Ancona, 14 Aprile 2026 – Si è svolta martedì 14 Aprile 2026, presso il Conero Break di Ancona, l’Assemblea Congressuale di ANTEAS Marche APS e ODV, un appuntamento importante di vita associativa che ha segnato il rinnovo degli organi dirigenti, la conferma della Presidenza, della Vicepresidenza e del Collegio dei Revisori. Un momento partecipato e ricco di contributi, che ha coinvolto dirigenti, volontari e rappresentanti delle realtà partner del territorio.

Cuore dell’assemblea è stata la relazione congressuale, presentata dal Presidente di ANTEAS Marche Dino Ottaviani insieme allo staff regionale, Cinzia Verdenelli e Valentina Renzi.
Il titolo scelto, “Il coraggio della partecipazione, il coraggio di abitare il futuro”, ha guidato la riflessione sul ruolo di Anteas oggi. Particolare attenzione è stata dedicata alla prossimità, alla vicinanza alle persone e al contrasto alla solitudine, tra le fragilità sociali più diffuse. È emersa con forza l’idea di una transizione sociale, accanto a quella ecologica e digitale: una sfida che richiede di ricostruire legami comunitari, contrastare l’isolamento e garantire a tutte le persone condizioni di vita dignitose. Le attività ANTEAS non si limitano infatti a fornire risposte immediate ai bisogni, ma costruiscono fiducia, appartenenza, relazioni durature, capaci di prevenire isolamento e marginalità.

Una rete viva nei territori e il valore delle alleanze

ANTEAS Marche si conferma una rete ampia e radicata:
15 associazioni territoriali affiliate
24 sedi operative
480 volontari attivi
oltre 22.500 persone beneficiarie delle attività nel 2025
36 mezzi di trasporto sociale, con oltre 300.000 km percorsi in un anno.

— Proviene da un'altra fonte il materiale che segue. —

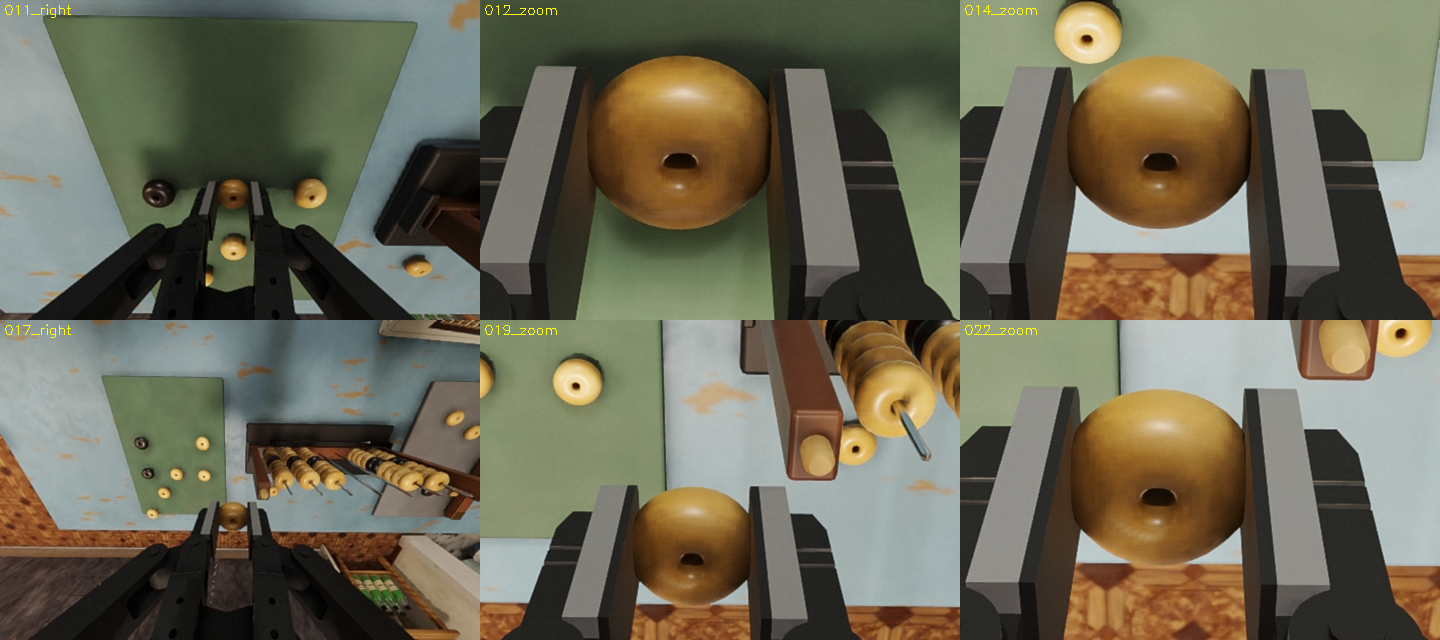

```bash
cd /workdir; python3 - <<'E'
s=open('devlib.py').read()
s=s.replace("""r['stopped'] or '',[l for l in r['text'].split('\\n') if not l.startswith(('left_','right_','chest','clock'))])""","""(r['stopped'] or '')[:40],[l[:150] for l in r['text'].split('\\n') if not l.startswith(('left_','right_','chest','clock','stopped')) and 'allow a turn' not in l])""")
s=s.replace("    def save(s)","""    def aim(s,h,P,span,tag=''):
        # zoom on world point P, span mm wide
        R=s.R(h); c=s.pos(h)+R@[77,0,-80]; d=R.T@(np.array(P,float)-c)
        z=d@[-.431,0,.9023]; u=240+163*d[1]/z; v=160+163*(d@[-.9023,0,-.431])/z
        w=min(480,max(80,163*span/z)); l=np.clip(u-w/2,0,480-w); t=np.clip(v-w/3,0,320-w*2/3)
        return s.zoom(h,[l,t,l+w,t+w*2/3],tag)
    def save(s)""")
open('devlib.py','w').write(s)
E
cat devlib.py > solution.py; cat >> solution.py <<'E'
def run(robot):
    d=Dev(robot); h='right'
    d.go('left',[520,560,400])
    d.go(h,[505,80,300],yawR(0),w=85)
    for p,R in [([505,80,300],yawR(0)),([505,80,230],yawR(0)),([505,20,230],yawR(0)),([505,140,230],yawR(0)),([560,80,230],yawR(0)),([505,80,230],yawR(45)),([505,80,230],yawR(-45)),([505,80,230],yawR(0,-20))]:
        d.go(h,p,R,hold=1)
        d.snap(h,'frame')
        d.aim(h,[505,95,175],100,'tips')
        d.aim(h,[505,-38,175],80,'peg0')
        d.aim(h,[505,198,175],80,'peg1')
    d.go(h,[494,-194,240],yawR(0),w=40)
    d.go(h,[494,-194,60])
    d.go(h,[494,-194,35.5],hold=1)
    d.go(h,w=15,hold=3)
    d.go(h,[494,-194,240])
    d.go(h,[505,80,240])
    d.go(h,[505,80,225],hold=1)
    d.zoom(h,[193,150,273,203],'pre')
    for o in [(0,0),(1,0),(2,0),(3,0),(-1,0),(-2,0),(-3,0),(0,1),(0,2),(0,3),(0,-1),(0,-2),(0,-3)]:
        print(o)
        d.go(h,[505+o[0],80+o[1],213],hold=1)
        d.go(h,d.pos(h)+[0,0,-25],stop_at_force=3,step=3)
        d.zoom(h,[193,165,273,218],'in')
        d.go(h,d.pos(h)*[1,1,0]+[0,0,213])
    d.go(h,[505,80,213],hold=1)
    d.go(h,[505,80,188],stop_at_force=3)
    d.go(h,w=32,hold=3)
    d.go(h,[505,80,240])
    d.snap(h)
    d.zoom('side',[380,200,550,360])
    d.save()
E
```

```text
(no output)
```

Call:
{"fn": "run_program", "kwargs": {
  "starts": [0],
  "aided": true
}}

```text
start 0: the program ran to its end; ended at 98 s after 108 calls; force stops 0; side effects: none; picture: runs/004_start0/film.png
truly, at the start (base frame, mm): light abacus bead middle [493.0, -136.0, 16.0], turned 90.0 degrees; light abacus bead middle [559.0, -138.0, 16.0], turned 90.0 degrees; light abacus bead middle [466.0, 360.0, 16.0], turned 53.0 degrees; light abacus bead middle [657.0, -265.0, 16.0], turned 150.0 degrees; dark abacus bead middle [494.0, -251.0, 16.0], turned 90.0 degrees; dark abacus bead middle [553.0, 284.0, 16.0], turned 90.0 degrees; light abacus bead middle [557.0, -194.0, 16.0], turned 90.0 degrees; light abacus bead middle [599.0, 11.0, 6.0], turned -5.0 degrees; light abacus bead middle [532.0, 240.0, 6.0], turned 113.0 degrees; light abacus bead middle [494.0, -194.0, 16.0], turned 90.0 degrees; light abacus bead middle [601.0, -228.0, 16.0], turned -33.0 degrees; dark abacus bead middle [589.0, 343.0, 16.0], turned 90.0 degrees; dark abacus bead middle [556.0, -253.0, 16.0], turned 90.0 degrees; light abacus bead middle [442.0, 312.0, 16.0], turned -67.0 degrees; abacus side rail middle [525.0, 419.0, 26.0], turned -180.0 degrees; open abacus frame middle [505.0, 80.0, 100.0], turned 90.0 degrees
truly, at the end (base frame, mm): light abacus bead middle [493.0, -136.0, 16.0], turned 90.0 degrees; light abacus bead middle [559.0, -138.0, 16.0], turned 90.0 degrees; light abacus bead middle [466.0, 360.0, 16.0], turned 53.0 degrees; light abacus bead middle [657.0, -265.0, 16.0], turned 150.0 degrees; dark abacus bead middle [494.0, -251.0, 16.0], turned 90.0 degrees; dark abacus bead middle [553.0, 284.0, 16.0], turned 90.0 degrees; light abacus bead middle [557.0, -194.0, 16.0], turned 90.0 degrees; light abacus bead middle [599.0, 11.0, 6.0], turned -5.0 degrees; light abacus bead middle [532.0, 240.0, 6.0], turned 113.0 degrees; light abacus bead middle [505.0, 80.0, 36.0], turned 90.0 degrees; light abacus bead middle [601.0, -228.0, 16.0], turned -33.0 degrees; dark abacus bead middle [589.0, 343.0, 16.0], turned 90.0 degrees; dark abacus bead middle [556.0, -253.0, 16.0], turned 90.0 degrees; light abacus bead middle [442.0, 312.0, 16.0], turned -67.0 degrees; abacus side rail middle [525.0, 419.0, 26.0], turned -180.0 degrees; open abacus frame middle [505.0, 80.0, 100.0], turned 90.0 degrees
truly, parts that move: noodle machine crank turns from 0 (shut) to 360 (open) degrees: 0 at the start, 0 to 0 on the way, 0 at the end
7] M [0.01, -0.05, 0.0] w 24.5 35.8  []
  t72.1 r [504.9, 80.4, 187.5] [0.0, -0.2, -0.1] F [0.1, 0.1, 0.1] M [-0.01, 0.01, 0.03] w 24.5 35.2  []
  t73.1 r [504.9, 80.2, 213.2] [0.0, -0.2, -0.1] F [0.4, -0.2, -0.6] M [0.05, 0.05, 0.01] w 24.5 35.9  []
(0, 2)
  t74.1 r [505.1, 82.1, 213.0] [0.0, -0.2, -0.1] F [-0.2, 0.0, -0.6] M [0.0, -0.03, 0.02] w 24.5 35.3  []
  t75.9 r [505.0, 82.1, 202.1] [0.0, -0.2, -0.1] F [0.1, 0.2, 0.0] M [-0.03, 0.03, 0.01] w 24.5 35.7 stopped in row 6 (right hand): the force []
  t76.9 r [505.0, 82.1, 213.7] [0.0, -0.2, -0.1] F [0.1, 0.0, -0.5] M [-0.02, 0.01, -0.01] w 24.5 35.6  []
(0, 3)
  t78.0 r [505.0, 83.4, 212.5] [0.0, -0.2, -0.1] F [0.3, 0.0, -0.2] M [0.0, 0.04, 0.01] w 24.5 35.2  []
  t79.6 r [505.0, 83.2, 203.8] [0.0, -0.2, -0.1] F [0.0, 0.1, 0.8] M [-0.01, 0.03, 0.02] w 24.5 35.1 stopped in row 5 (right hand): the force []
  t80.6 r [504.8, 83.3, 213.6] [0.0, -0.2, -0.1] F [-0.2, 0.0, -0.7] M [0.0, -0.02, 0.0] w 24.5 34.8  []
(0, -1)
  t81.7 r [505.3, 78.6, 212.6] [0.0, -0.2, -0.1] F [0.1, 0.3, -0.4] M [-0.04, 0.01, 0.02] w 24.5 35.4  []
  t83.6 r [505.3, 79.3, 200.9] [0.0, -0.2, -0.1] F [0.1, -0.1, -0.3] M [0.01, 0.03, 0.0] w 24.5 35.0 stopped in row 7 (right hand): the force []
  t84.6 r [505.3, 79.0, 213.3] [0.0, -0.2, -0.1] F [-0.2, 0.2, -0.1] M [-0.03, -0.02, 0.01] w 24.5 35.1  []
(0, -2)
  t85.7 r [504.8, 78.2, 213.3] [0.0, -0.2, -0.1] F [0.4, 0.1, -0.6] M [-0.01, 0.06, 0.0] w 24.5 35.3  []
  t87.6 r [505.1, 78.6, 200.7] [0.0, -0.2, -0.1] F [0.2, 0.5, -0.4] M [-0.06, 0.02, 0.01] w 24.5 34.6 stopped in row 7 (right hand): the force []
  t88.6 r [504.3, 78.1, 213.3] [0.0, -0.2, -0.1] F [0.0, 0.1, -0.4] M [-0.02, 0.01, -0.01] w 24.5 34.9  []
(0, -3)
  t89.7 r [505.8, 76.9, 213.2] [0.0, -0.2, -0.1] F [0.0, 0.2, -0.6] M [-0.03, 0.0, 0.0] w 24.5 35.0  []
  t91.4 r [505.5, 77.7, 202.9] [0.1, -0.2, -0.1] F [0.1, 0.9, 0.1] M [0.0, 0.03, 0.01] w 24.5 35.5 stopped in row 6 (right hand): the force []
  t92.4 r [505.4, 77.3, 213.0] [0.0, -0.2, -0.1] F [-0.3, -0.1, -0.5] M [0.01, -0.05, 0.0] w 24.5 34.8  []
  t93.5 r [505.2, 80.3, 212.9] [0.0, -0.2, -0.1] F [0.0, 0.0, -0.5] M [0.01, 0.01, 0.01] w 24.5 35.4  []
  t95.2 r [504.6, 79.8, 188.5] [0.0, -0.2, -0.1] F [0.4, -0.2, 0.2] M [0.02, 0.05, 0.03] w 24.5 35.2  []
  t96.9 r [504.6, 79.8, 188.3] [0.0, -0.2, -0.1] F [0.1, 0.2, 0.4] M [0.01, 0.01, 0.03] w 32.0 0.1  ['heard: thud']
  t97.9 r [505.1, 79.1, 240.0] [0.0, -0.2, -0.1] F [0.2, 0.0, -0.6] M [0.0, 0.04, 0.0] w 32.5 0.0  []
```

Le ANTEAS territoriali hanno contribuito alla relazione raccontando le esperienze concrete realizzate nei diversi contesti locali. Tra le attività più significative: attività per l’invecchiamento attivo, laboratori con le scuole, collaborazione con Comuni e Ambiti sociali, servizi di trasporto sociale, progetti di innovazione sociale, iniziative di comunità contro la solitudine. Un patrimonio di iniziative che dimostra la capacità della rete di rispondere ai bisogni reali e complessi delle persone e dei territori.

All’assemblea hanno portato il loro contributo anche i rappresentanti delle realtà partner: Luca Talevi – Segretario Regionale CISL Marche, Maria Rosaria Lucarelli – Segretaria Regionale FNP CISL Marche, Luigino Quarchioni – Portavoce Forum del Terzo Settore Marche, Francesco Varagona – Presidente ADICONSUM Marche, Claudia Ruta – operatrice ANOLF Marche. Dagli interventi è emerso con forza il valore del lavoro in sinergia, della collaborazione tra associazioni e istituzioni e della costruzione di reti territoriali capaci di generare risposte condivise per affrontare le fragilità sociali.

Generativi di comunità: la grammatica della prossimità

A chiudere i lavori, l’intervento di Andrea Arnone, Vice Presidente ANTEAS Nazionale, con il richiamo alla “grammatica della comunità”, che identifica nello stile ANTEAS un metodo concreto per essere generativi di comunità attraverso le cinque azioni fondamentali:
Andare verso le persone – Ascoltare i bisogni – Accompagnarsi, per coinvolgere – Aiutare a fare – Aiutare a fare insieme.
Un percorso che esprime il valore della generatività e della prossimità, intese come strumenti per conoscersi, coabitare i territori e sostenersi reciprocamente.

Il rinnovo degli organi e la continuità associativa

L’assemblea ha rappresentato anche un passaggio istituzionale fondamentale, con:
l’elezione dei nuovi Consigli Direttivi di ANTEAS Marche APS e ODV,
la riconferma del Collegio dei Revisori,
la conferma del Presidente, Dino Ottaviani
la conferma delle Vice Presidenti, Francesca Conti e Silvana Santinelli
l’elezione dei delegati al Congresso Nazionale ANTEAS.

Un momento che segna continuità e rinnovamento, valorizzando l’esperienza maturata con uno sguardo rivolto al futuro: l’impegno a rafforzare la presenza nei territori, coinvolgere nuove energie e sviluppare progettualità sempre più condivise, con istituzioni e terzo settore.

ANTEAS Marche continua così il proprio cammino con una visione chiara: costruire comunità più vicine, solidali e inclusive, mettendo sempre al centro la persona, per umanizzare la società attraverso le relazioni.

Grazie ai Presidenti, ai Soci, ai Volontari ANTEAS, ai rappresentanti degli enti intervenuti, e buon lavoro. Insieme, continueremo a rendere le Marche una regione sempre più solidale.